- Chato District of Geita Region.
- Coordinates: 02°38′00″S 031°46′00″E﻿ / ﻿2.63333°S 31.76667°E
- Country: Tanzania
- Region: Geita
- District: Chato

Population (2022)
- • Total: 584,963
- Time zone: UTC+3 (EAT)
- Postcode: 30xxx
- Area code: 028
- Website: District Council website

= Chato District =

Chato District is one of the five districts in Geita Region of northwestern Tanzania. Its administrative centre is the town of Chato. The main ethnic group in the district are the Sukuma. The late John Magufuli, who used to be as President of Tanzania from 2015—2021, was born in Chato.

==History==

The Chato District was formed around 2005 within Kagera Region after being separated from Biharamulo District. In 2012, it was transferred to the newly created Geita Region.

In March 2006, Rwandan refugees who had settled in the district were evicted.
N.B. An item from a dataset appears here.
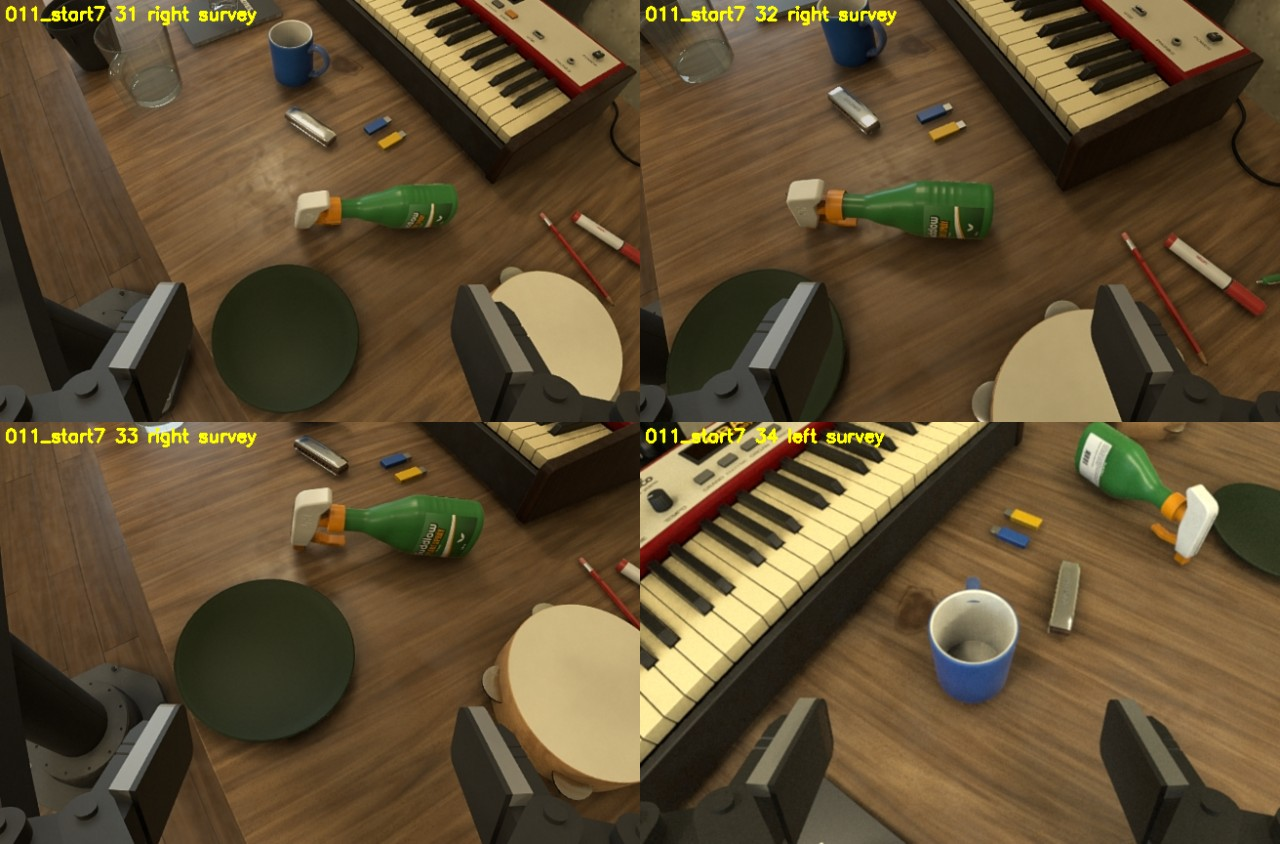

The following year, a few who had been evicted improperly were allowed to come back.

==Transport==

===Airport===
The district hosts the largest airport in the Region the Geita Airport, 14 km south of Chato Town.

===Road===
The paved truck road T4 (from Mwanza to Bukoba) passes through southern part of the Chao district.

==Geography==
===Location===
Chato District neighbours Lake Victoria to the northeast, Geita District to the east, the districts of Mbogwe and Bukombe to the south, and Biharamulo District of the Kagera Region to the west and north.

===Climate===

The annual rainfall in Chato District is adequate for crops, being between 700 and 1000 mm per year. The maximum temperature averages around 30.5 C and the minimum temperatures around 26.6 C.

Climate data for Chato District
| Month | Jan | Feb | Mar | Apr | May | Jun | Jul | Aug | Sep | Oct | Nov | Dec | Year |
^{[citation needed]}

==Administration Division==
===Wards===

The Chato District is divided into 23 wards:

- Bukome
- Buseresere
- Butengorumasa
- Buziku
- Bwanga
- Bwera
- Bwina
- Bwongera
- Chato
- Minkoto
- Ichwankima
- Ilemela

- Ilyamchele
- Iparamasa
- Kachwamba
- Kasenga
- Katende
- Kigongo
- Makurugusi
- Muganza
- Muungano
- Nyamirembe
- Nyarutembo

==Economy==

The primary economic activity is subsistence farming without irrigation, using only rain.

===Food Crops===
Common crops for local consumption are bananas, beans, maize, cassavas, and sweet potatoes.

===Cash Crops===
Commercial farming is not well developed, but cotton, sunflower, tobacco and coffee are grown for sale.

===Livestock===
Livestock rearing is usually an adjunct to farming, with some commercial ranches.

==Tourism==
Rubondo Island National Park is located on an island in Lake Victoria just off the coast of Chato District. It can be reached by ferry from Kasenda, a village in the north of the district.